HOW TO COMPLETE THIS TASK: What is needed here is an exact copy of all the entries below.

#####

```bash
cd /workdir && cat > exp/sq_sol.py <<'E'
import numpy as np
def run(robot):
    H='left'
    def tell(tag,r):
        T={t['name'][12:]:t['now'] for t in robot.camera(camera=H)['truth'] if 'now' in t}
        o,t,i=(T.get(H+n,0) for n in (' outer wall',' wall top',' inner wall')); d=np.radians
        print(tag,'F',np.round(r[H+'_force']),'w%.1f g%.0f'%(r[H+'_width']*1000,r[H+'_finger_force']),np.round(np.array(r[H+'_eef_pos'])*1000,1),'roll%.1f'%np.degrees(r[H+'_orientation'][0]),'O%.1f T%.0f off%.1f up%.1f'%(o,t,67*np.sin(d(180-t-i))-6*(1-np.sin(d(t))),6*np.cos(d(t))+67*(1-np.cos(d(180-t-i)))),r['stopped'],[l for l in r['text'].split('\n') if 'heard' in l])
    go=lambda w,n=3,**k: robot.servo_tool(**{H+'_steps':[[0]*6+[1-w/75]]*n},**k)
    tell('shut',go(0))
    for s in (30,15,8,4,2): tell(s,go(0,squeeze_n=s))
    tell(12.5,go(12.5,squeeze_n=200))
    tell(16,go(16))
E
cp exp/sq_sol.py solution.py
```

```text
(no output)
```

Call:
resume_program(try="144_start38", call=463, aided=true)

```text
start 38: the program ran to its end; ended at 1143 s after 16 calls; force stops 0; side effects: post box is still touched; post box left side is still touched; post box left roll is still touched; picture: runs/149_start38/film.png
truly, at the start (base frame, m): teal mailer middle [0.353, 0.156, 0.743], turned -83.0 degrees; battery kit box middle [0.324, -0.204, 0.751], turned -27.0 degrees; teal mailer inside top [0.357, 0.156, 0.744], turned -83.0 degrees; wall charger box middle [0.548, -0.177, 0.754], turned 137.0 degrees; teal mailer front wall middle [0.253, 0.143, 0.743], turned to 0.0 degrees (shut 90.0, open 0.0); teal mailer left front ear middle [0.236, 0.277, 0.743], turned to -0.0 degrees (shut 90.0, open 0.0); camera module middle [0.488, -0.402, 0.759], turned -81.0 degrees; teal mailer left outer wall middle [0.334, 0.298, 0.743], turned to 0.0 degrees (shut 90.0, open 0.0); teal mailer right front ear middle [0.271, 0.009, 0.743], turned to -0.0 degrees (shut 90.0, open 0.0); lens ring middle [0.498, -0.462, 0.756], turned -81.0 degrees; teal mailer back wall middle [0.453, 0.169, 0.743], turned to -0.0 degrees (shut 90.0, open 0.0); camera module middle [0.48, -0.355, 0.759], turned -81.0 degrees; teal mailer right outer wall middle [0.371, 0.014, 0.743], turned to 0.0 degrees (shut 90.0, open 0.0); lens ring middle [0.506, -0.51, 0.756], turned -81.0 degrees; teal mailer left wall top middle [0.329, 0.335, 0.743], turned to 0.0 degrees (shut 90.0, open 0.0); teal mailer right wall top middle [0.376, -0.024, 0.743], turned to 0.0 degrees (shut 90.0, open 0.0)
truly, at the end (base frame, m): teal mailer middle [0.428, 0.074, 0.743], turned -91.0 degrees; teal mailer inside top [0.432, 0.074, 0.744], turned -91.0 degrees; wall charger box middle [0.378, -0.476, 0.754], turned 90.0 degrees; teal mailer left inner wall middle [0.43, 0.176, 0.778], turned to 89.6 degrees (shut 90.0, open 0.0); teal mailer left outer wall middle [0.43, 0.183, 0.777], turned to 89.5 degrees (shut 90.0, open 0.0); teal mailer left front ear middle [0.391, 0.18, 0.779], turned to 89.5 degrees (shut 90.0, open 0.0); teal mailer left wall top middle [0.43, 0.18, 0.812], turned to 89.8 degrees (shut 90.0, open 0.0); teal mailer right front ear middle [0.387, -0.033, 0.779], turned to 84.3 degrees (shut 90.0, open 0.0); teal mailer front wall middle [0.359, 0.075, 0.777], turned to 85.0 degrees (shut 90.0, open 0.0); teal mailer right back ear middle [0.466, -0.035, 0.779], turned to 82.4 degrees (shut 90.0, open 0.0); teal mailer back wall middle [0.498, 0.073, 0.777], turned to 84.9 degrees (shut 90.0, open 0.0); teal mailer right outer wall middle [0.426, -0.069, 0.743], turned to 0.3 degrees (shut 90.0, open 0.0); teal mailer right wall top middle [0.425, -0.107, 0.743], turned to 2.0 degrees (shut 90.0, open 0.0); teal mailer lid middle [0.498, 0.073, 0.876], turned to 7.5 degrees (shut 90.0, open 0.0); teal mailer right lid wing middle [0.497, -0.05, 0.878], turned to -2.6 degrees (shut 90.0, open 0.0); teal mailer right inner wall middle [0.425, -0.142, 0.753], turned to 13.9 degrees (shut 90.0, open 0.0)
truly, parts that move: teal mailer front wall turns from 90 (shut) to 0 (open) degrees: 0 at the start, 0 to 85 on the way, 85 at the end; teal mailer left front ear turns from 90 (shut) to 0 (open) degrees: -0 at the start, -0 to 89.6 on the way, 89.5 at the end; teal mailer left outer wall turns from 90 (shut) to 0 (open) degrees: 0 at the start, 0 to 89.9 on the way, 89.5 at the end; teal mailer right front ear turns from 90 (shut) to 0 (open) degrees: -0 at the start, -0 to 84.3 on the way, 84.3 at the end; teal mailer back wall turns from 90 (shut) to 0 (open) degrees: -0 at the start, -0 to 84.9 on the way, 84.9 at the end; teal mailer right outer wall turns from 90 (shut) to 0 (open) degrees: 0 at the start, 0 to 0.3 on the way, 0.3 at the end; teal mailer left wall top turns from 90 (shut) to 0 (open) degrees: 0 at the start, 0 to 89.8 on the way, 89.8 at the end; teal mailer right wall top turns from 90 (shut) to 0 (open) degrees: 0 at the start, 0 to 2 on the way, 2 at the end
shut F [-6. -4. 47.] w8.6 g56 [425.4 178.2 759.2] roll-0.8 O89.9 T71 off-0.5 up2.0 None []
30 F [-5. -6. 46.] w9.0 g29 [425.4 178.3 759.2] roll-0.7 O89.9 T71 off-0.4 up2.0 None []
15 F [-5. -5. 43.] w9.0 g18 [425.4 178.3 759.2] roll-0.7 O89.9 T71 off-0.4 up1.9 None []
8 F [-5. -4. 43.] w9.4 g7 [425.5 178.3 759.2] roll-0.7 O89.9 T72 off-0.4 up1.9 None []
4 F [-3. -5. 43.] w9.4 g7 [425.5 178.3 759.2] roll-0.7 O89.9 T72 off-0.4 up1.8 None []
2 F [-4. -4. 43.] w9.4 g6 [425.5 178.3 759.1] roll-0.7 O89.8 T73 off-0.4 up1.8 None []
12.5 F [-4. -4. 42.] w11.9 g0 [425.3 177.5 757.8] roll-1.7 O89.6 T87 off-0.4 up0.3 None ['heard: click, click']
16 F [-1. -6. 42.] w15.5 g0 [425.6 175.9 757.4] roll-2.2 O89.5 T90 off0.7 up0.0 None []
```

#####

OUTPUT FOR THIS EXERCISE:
```bash
cd /workdir && cat > exp/sq_sol.py <<'E'
import numpy as np
def run(robot):
    H='left'
    def tell(tag,r):
        T={t['name'][12:]:t['now'] for t in robot.camera(camera=H)['truth'] if 'now' in t}
        o,t,i=(T.get(H+n,0) for n in (' outer wall',' wall top',' inner wall')); d=np.radians
        print(tag,'F',np.round(r[H+'_force']),'w%.1f g%.0f'%(r[H+'_width']*1000,r[H+'_finger_force']),np.round(np.array(r[H+'_eef_pos'])*1000,1),'roll%.1f'%np.degrees(r[H+'_orientation'][0]),'O%.1f T%.0f off%.1f up%.1f'%(o,t,67*np.sin(d(180-t-i))-6*(1-np.sin(d(t))),6*np.cos(d(t))+67*(1-np.cos(d(180-t-i)))),r['stopped'],[l for l in r['text'].split('\n') if 'heard' in l])
    go=lambda w,n=3,**k: robot.servo_tool(**{H+'_steps':[[0]*6+[1-w/75]]*n},**k)
    tell('shut',go(0))
    for s in (30,15,8,4,2): tell(s,go(0,squeeze_n=s))
    tell(12.5,go(12.5,squeeze_n=200))
    tell(16,go(16))
E
cp exp/sq_sol.py solution.py
```

```text
(no output)
```

Call:
resume_program(try="144_start38", call=463, aided=true)

```text
start 38: the program ran to its end; ended at 1143 s after 16 calls; force stops 0; side effects: post box is still touched; post box left side is still touched; post box left roll is still touched; picture: runs/149_start38/film.png
truly, at the start (base frame, m): teal mailer middle [0.353, 0.156, 0.743], turned -83.0 degrees; battery kit box middle [0.324, -0.204, 0.751], turned -27.0 degrees; teal mailer inside top [0.357, 0.156, 0.744], turned -83.0 degrees; wall charger box middle [0.548, -0.177, 0.754], turned 137.0 degrees; teal mailer front wall middle [0.253, 0.143, 0.743], turned to 0.0 degrees (shut 90.0, open 0.0); teal mailer left front ear middle [0.236, 0.277, 0.743], turned to -0.0 degrees (shut 90.0, open 0.0); camera module middle [0.488, -0.402, 0.759], turned -81.0 degrees; teal mailer left outer wall middle [0.334, 0.298, 0.743], turned to 0.0 degrees (shut 90.0, open 0.0); teal mailer right front ear middle [0.271, 0.009, 0.743], turned to -0.0 degrees (shut 90.0, open 0.0); lens ring middle [0.498, -0.462, 0.756], turned -81.0 degrees; teal mailer back wall middle [0.453, 0.169, 0.743], turned to -0.0 degrees (shut 90.0, open 0.0); camera module middle [0.48, -0.355, 0.759], turned -81.0 degrees; teal mailer right outer wall middle [0.371, 0.014, 0.743], turned to 0.0 degrees (shut 90.0, open 0.0); lens ring middle [0.506, -0.51, 0.756], turned -81.0 degrees; teal mailer left wall top middle [0.329, 0.335, 0.743], turned to 0.0 degrees (shut 90.0, open 0.0); teal mailer right wall top middle [0.376, -0.024, 0.743], turned to 0.0 degrees (shut 90.0, open 0.0)
truly, at the end (base frame, m): teal mailer middle [0.428, 0.074, 0.743], turned -91.0 degrees; teal mailer inside top [0.432, 0.074, 0.744], turned -91.0 degrees; wall charger box middle [0.378, -0.476, 0.754], turned 90.0 degrees; teal mailer left inner wall middle [0.43, 0.176, 0.778], turned to 89.6 degrees (shut 90.0, open 0.0); teal mailer left outer wall middle [0.43, 0.183, 0.777], turned to 89.5 degrees (shut 90.0, open 0.0); teal mailer left front ear middle [0.391, 0.18, 0.779], turned to 89.5 degrees (shut 90.0, open 0.0); teal mailer left wall top middle [0.43, 0.18, 0.812], turned to 89.8 degrees (shut 90.0, open 0.0); teal mailer right front ear middle [0.387, -0.033, 0.779], turned to 84.3 degrees (shut 90.0, open 0.0); teal mailer front wall middle [0.359, 0.075, 0.777], turned to 85.0 degrees (shut 90.0, open 0.0); teal mailer right back ear middle [0.466, -0.035, 0.779], turned to 82.4 degrees (shut 90.0, open 0.0); teal mailer back wall middle [0.498, 0.073, 0.777], turned to 84.9 degrees (shut 90.0, open 0.0); teal mailer right outer wall middle [0.426, -0.069, 0.743], turned to 0.3 degrees (shut 90.0, open 0.0); teal mailer right wall top middle [0.425, -0.107, 0.743], turned to 2.0 degrees (shut 90.0, open 0.0); teal mailer lid middle [0.498, 0.073, 0.876], turned to 7.5 degrees (shut 90.0, open 0.0); teal mailer right lid wing middle [0.497, -0.05, 0.878], turned to -2.6 degrees (shut 90.0, open 0.0); teal mailer right inner wall middle [0.425, -0.142, 0.753], turned to 13.9 degrees (shut 90.0, open 0.0)
truly, parts that move: teal mailer front wall turns from 90 (shut) to 0 (open) degrees: 0 at the start, 0 to 85 on the way, 85 at the end; teal mailer left front ear turns from 90 (shut) to 0 (open) degrees: -0 at the start, -0 to 89.6 on the way, 89.5 at the end; teal mailer left outer wall turns from 90 (shut) to 0 (open) degrees: 0 at the start, 0 to 89.9 on the way, 89.5 at the end; teal mailer right front ear turns from 90 (shut) to 0 (open) degrees: -0 at the start, -0 to 84.3 on the way, 84.3 at the end; teal mailer back wall turns from 90 (shut) to 0 (open) degrees: -0 at the start, -0 to 84.9 on the way, 84.9 at the end; teal mailer right outer wall turns from 90 (shut) to 0 (open) degrees: 0 at the start, 0 to 0.3 on the way, 0.3 at the end; teal mailer left wall top turns from 90 (shut) to 0 (open) degrees: 0 at the start, 0 to 89.8 on the way, 89.8 at the end; teal mailer right wall top turns from 90 (shut) to 0 (open) degrees: 0 at the start, 0 to 2 on the way, 2 at the end
shut F [-6. -4. 47.] w8.6 g56 [425.4 178.2 759.2] roll-0.8 O89.9 T71 off-0.5 up2.0 None []
30 F [-5. -6. 46.] w9.0 g29 [425.4 178.3 759.2] roll-0.7 O89.9 T71 off-0.4 up2.0 None []
15 F [-5. -5. 43.] w9.0 g18 [425.4 178.3 759.2] roll-0.7 O89.9 T71 off-0.4 up1.9 None []
8 F [-5. -4. 43.] w9.4 g7 [425.5 178.3 759.2] roll-0.7 O89.9 T72 off-0.4 up1.9 None []
4 F [-3. -5. 43.] w9.4 g7 [425.5 178.3 759.2] roll-0.7 O89.9 T72 off-0.4 up1.8 None []
2 F [-4. -4. 43.] w9.4 g6 [425.5 178.3 759.1] roll-0.7 O89.8 T73 off-0.4 up1.8 None []
12.5 F [-4. -4. 42.] w11.9 g0 [425.3 177.5 757.8] roll-1.7 O89.6 T87 off-0.4 up0.3 None ['heard: click, click']
16 F [-1. -6. 42.] w15.5 g0 [425.6 175.9 757.4] roll-2.2 O89.5 T90 off0.7 up0.0 None []
```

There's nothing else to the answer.